Holding yourself accountable
“You need to understand that you cannot outrun on the fork. So 80% of weight loss—and weight loss isn’t everyone’s goal—but 80% is what you eat. And 20% is exercise, and they’re both important. But if you’re going to start on something, start on what you eat and hold yourself accountable. As Americans, we don’t measure what we eat. So we really have a skewed sense of portion control. As you know, I lived a long time in Europe, and in Europe the portions are significantly smaller than in the U.S. So [how much is in] a bowl of cereal or a bowl of rice or how much bread do we consume? How much milk do we put in a cafe latte, for example, are things we just don’t think about. The reason I recommend products like Noom and My Fitness Pal—but there’s many others and I’m not an investor in anything I mentioned.
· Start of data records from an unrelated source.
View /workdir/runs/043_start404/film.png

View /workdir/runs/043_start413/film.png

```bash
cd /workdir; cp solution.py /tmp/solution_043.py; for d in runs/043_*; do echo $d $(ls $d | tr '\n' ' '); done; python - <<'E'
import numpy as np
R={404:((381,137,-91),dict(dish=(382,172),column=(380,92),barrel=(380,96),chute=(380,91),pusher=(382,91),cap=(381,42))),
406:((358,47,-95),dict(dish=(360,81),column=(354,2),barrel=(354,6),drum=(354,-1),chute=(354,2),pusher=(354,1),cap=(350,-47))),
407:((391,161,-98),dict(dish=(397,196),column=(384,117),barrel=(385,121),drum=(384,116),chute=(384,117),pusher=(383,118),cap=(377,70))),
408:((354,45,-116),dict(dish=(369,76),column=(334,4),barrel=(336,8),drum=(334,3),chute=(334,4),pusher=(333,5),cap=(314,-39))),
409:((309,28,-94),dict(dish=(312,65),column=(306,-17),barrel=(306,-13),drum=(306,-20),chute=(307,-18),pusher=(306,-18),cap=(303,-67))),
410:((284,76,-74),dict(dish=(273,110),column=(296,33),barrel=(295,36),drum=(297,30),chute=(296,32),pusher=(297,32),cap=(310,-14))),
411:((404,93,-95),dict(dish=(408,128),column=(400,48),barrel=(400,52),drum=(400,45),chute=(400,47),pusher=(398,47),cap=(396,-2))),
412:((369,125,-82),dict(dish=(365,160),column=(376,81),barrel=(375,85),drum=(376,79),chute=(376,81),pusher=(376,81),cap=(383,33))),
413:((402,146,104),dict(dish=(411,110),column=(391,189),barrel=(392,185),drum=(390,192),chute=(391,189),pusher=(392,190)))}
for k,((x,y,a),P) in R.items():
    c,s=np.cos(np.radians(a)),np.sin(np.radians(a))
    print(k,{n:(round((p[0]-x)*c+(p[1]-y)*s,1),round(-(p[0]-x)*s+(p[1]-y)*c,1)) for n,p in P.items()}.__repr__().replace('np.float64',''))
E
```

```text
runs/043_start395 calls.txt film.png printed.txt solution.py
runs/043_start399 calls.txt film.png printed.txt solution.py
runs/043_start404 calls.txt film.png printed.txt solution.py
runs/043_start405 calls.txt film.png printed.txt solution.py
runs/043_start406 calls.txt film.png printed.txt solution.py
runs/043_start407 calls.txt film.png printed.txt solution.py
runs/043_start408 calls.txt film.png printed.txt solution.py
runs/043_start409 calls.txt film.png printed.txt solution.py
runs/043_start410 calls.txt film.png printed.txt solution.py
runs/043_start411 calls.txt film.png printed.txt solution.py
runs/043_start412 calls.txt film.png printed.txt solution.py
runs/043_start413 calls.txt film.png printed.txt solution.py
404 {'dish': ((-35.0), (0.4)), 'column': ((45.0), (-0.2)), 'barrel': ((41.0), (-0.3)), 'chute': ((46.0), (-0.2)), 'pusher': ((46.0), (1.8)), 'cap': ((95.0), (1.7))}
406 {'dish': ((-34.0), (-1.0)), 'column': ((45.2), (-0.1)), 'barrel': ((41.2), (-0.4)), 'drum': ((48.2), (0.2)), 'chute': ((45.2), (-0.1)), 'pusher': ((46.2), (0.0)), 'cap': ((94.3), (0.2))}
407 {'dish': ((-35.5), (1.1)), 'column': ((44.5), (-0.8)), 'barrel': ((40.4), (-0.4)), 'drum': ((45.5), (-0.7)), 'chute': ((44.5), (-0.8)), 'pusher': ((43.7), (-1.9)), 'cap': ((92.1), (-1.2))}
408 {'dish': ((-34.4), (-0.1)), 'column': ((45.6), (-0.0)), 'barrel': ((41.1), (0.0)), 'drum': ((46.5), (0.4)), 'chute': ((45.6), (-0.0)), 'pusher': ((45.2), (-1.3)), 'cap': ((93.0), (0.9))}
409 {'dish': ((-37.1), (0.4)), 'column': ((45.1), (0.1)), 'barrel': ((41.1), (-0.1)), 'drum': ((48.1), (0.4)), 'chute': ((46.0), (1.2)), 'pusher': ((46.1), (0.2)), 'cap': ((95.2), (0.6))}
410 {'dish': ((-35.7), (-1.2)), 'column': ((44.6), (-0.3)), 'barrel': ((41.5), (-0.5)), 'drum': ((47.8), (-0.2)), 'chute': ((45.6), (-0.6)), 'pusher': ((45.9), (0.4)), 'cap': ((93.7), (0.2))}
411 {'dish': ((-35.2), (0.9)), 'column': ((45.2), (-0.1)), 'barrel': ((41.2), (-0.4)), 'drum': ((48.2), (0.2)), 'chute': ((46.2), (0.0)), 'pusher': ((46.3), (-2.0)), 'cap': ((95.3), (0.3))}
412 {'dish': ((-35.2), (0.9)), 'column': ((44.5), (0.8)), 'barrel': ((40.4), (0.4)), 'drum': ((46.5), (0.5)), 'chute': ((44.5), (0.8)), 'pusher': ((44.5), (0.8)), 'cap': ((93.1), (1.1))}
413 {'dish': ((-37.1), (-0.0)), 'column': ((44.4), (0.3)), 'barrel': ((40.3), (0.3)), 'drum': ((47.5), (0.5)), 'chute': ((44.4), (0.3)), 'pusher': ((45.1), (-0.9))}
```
And if I do, I will disclose it—but the nice thing about those products is their food-logging tools. They hold you accountable to measure what you eat and to say, what is the portion? And they tell you how many calories. And it builds up throughout the day. And what I found was a portion of rice was a third of the size of how much rice I eat. A portion of cereal was about a third of the portion of cereal that I ate. And I just didn’t realize how many calories I was taking in every day. Once I learned what portions were and I started eating smaller portions, I found I could eat anything, really. Truly. I eat pizza. I eat cereal. I, as you mentioned, I eat bagels, but I eat them in healthy proportions. I know how much I’m eating, and I know when I’m overrunning. So at the end of the day, I hold myself accountable.”